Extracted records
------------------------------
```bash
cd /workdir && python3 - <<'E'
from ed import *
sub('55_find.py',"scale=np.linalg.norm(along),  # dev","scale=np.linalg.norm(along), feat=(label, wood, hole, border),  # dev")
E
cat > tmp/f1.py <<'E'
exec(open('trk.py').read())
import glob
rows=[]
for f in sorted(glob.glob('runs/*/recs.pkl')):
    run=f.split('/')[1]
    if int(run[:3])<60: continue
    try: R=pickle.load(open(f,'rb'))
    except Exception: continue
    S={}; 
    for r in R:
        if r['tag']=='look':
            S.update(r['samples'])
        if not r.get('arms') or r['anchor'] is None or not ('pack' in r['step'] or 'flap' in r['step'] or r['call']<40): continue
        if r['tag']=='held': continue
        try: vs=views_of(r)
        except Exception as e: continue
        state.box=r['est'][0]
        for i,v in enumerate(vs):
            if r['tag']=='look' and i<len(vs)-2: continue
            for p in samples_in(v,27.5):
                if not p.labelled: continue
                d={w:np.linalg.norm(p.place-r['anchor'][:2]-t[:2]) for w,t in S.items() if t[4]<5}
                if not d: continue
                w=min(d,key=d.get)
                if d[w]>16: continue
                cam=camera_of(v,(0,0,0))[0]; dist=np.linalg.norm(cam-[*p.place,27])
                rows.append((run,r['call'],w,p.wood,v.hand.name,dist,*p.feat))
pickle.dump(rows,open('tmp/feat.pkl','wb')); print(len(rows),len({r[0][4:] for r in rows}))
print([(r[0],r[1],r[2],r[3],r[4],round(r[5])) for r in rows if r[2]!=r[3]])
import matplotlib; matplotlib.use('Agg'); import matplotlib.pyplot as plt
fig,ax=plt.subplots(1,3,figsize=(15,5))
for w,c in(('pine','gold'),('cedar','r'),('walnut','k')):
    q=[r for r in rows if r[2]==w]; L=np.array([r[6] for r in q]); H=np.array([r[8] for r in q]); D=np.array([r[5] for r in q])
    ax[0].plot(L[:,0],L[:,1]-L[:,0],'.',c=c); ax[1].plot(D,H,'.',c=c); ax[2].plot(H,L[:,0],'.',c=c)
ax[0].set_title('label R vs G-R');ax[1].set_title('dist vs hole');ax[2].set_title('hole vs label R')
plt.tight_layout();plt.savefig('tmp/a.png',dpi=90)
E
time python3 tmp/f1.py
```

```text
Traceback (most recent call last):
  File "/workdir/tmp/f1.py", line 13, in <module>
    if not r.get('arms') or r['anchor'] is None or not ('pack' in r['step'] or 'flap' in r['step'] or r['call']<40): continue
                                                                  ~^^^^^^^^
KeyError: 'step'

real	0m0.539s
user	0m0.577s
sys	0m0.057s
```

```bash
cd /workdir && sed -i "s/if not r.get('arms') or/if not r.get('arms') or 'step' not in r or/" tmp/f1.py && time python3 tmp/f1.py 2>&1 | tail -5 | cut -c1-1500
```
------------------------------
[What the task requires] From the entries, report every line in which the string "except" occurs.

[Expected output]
    except Exception: continue
        except Exception as e: continue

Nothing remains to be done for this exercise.